It all began on June 16, 2015, when Trump announced he would run for president. He used the speech as an opportunity to also share how he feels about Mexicans immigrating to the United States: “When Mexico sends its people, they’re not sending their best,” he said. “They’re sending people that have lots of problems, and they’re bringing those problems with us. They’re bringing drugs. They’re bringing crime. They’re rapists. And some, I assume, are good people.”
During that same speech, Trump put forth another controversial proposal: the construction of a border wall between the United States and Mexico.
And he followed that up with a promise, a few days later, that he would make Mexico pay for the 1,000-mile wall, at a price tag of $10 billion.

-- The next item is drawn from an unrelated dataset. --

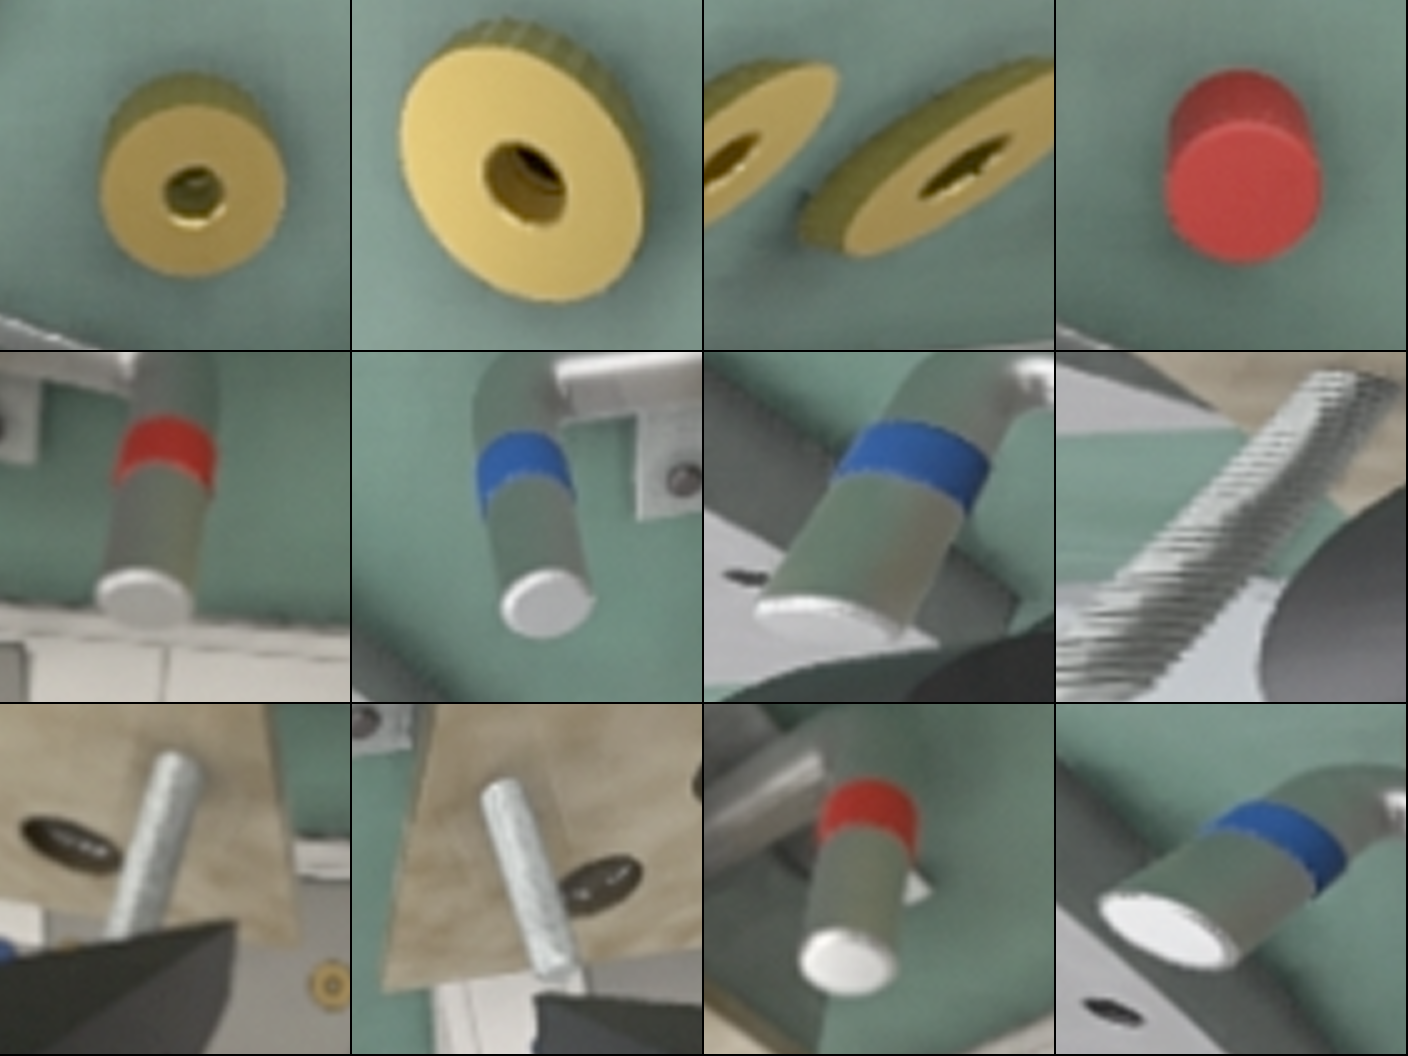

After former Mexican President Vicente Fox promised that Mexico would not be paying for the “f*cking wall,” Trump told CNN anchor Wolf Blitzer: "Mexico will pay for it, because they are not doing us any favors. They could stop all of this illegal trade if they wanted to immediately. Mexico will pay for the wall. It's a small portion of the kind of money that we lose and the deficits that we have with Mexico.”
To further fan the flames, the candidate said in April of this year that financing for the wall would come from remittances that Mexican immigrants send to Mexico. Trump said that the nearly $25 billion sent home by Mexicans living abroad in 2015 “comes from illegal aliens.”
(According to a Government Accountability Office report, it’s impossible to know how much is sent by those in the country working illegally versus legally.)
Remittances make up 2% of Mexico’s GDP.
Trump has also promised to deport more than 11 million undocumented people in the United States.
And of course, there were comments about U.S. District Court Judge Gonzalo Curiel.
After Curiel ordered Trump University to make public internal documents as part of a civil fraud lawsuit against Trump University in May, Trump attacked the judge as “an enemy of Donald Trump” and “a very hostile judge” who is “Mexican.”
Trump told The Wall Street Journal that the judge’s "Mexican heritage" and membership in Latino lawyers associations represented an "absolute conflict" of interest in the case.
Trump even criticized the Pope over Mexico.
Ahead of Pope Francis’ visit to the U.S.-Mexico border in February, Trump expressed his disapproval: “I think that the pope is a very political person. I don’t think he understands the danger of the open border that we have with Mexico. They’re making a fortune, and we’re losing.”
In March, Peñna Nieto compared Trump’s rhetoric to that of Nazi leader Adolf Hitler.
In the past two weeks, Trump has appeared to be distancing himself from previous hard-line statements he made about immigration. After his visit with Peña Nieto, Trump will travel to Phoenix, Arizona, where he plans to unveil his immigration plan tonight.